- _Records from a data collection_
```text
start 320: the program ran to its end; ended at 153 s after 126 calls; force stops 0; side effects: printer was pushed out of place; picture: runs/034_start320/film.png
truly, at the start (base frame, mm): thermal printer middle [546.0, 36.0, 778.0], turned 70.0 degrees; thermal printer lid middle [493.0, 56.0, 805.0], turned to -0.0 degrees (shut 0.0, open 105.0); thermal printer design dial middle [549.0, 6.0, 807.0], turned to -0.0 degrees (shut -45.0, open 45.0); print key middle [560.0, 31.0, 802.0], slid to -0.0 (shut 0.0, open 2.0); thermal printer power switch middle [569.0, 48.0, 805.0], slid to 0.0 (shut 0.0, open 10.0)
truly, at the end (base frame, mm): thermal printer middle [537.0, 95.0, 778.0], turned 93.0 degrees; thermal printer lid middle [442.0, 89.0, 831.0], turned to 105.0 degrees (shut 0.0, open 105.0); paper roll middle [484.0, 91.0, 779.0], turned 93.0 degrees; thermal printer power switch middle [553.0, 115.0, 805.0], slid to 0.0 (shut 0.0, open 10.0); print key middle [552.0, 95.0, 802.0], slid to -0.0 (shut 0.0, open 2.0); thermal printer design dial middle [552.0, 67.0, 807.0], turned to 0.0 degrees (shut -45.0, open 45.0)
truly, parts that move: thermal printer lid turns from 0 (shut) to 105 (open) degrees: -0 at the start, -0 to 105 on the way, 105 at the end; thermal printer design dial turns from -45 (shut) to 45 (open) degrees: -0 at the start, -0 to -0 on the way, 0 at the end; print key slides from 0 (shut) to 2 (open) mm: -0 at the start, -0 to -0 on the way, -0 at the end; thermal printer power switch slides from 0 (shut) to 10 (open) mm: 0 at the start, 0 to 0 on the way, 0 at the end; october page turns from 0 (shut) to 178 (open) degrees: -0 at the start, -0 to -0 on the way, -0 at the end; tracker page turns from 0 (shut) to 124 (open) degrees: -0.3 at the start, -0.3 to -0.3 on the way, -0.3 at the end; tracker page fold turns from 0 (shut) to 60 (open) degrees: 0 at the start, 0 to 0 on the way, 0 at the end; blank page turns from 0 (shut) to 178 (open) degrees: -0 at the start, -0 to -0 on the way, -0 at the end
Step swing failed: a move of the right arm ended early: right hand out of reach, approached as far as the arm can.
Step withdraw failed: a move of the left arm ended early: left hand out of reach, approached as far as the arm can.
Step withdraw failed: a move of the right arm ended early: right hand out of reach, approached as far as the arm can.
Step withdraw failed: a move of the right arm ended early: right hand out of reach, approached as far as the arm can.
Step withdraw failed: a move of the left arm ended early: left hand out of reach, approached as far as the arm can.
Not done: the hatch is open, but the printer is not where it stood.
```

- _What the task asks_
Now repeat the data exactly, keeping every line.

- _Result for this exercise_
```text
start 320: the program ran to its end; ended at 153 s after 126 calls; force stops 0; side effects: printer was pushed out of place; picture: runs/034_start320/film.png
truly, at the start (base frame, mm): thermal printer middle [546.0, 36.0, 778.0], turned 70.0 degrees; thermal printer lid middle [493.0, 56.0, 805.0], turned to -0.0 degrees (shut 0.0, open 105.0); thermal printer design dial middle [549.0, 6.0, 807.0], turned to -0.0 degrees (shut -45.0, open 45.0); print key middle [560.0, 31.0, 802.0], slid to -0.0 (shut 0.0, open 2.0); thermal printer power switch middle [569.0, 48.0, 805.0], slid to 0.0 (shut 0.0, open 10.0)
truly, at the end (base frame, mm): thermal printer middle [537.0, 95.0, 778.0], turned 93.0 degrees; thermal printer lid middle [442.0, 89.0, 831.0], turned to 105.0 degrees (shut 0.0, open 105.0); paper roll middle [484.0, 91.0, 779.0], turned 93.0 degrees; thermal printer power switch middle [553.0, 115.0, 805.0], slid to 0.0 (shut 0.0, open 10.0); print key middle [552.0, 95.0, 802.0], slid to -0.0 (shut 0.0, open 2.0); thermal printer design dial middle [552.0, 67.0, 807.0], turned to 0.0 degrees (shut -45.0, open 45.0)
truly, parts that move: thermal printer lid turns from 0 (shut) to 105 (open) degrees: -0 at the start, -0 to 105 on the way, 105 at the end; thermal printer design dial turns from -45 (shut) to 45 (open) degrees: -0 at the start, -0 to -0 on the way, 0 at the end; print key slides from 0 (shut) to 2 (open) mm: -0 at the start, -0 to -0 on the way, -0 at the end; thermal printer power switch slides from 0 (shut) to 10 (open) mm: 0 at the start, 0 to 0 on the way, 0 at the end; october page turns from 0 (shut) to 178 (open) degrees: -0 at the start, -0 to -0 on the way, -0 at the end; tracker page turns from 0 (shut) to 124 (open) degrees: -0.3 at the start, -0.3 to -0.3 on the way, -0.3 at the end; tracker page fold turns from 0 (shut) to 60 (open) degrees: 0 at the start, 0 to 0 on the way, 0 at the end; blank page turns from 0 (shut) to 178 (open) degrees: -0 at the start, -0 to -0 on the way, -0 at the end
Step swing failed: a move of the right arm ended early: right hand out of reach, approached as far as the arm can.
Step withdraw failed: a move of the left arm ended early: left hand out of reach, approached as far as the arm can.
Step withdraw failed: a move of the right arm ended early: right hand out of reach, approached as far as the arm can.
Step withdraw failed: a move of the right arm ended early: right hand out of reach, approached as far as the arm can.
Step withdraw failed: a move of the left arm ended early: left hand out of reach, approached as far as the arm can.
Not done: the hatch is open, but the printer is not where it stood.
```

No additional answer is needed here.